MercerJohn MercerMolecular Biologist
BrianLopez
6h
I’m very confident that there is, just as I’m confident that “hypothesis” should not be capitalized (that is truly splitting hairs). Biblical study even has a nearly perfect analogy to fossils in the form of source texts that are hypothesized by scholars to exist based on their analyses of existing documents. Discovery of new ones tends to support some hypotheses and blow others to smithereens.
Predicting the strata in which particular fossils will be found, then looking for them, is pure hypothesis testing, as is predicting the existence and date of a source document, then looking for it.
No because your example of discovering source texts are not hypothesized by scholars the way you are inferring. “Hypothesize” and “hypothesis” may be used in archaeology, but it’s not used the way you suppose and it’s not what Allen was referring to. Therefore, you are way off. The bulk of humanities never use “hypothesize” or “hypothesis”, and rarely is the supposed evidence by each genuine scholar/proponent so bedrock as you portray it is in science. Why do you think that genuine scholars have multiple views on the evidence? Scholars who believe one thing hope that they may find a text that may confirm their expectation, but that text is not genetic, it is text that must still be interpreted and debated! I have read (9-10 years ago?), the debate between Greek grammarians Dr. Chrys C. Caragounis and Dr. Buist Fanning, where they debated the evidence on Greek verbal “Time and Aspect”. Dr. Fanning criticized Dr. Caragounis’s grammar for misrepresenting verbal aspects. Dr. Caragounis is an expert in Greek from ancient Greek Linear B to modern Greek. Dr. Fanning is a real NT Professor of Greek at Dallas. Well, they both appealed to evidence but still so starkly disagreed on how to interpret it. This happens with texts all the time, where this or that is evidence for a particular view, but remains hotly debated among genuine scholars! Therefore, your talk about hypotheses and evidence in science is not so similar to textual studies and history where evidence does not necessarily distinguish between pseudo-scholars and genuine scholars:
Five Views on the Exodus: Historicity, Chronology, and Theological Implications (Counterpoints)

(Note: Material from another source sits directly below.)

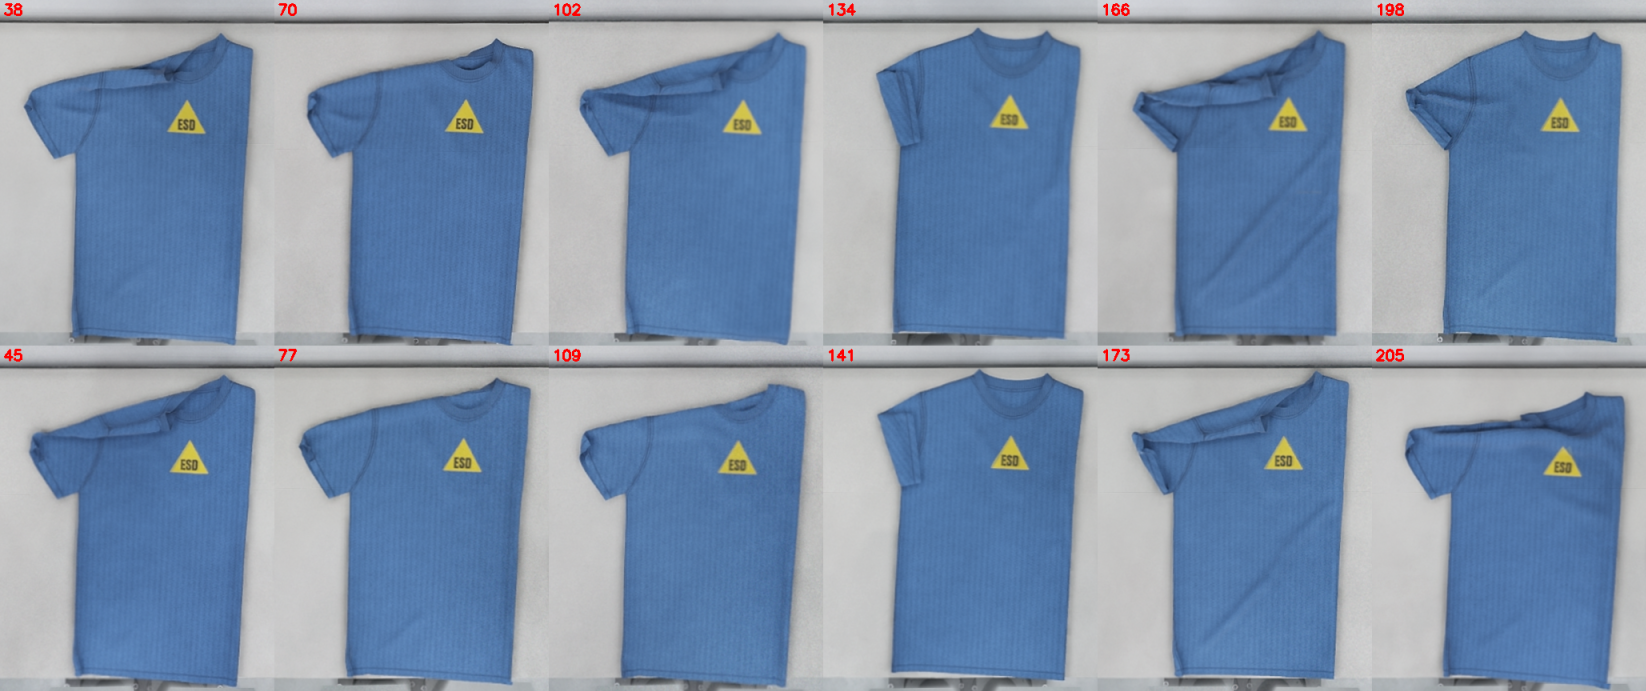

Five Views on Biblical Inerrancy (Counterpoints)
Four Views on Hell (Counterpoints)
Four Views on the Apostle Paul (Counterpoints)
Four Views on the Historical Adam (Counterpoints)
Four Views on the Book of Revelation (Counterpoints)
Three Views on the New Testament Use of the Old Testament (Counterpoints)
Understanding Four Views on Baptism (Counterpoints)
split hairs (Collins)
PHRASE
If you say that someone is splitting hairs, you mean that they are making unnecessary distinctions between things when the differences between them are so small they are not important.
Don’t split hairs. You know what I’m getting at.
There is no “unwarranted”. Words are not tied to dictionaries, either. Even if a word is used outside its dictionary entry, it doesn’t mean it doesn’t carry the meaning it acquired in the context (i.e., usage) it used. So, even here, I should not need to appeal to a dictionary.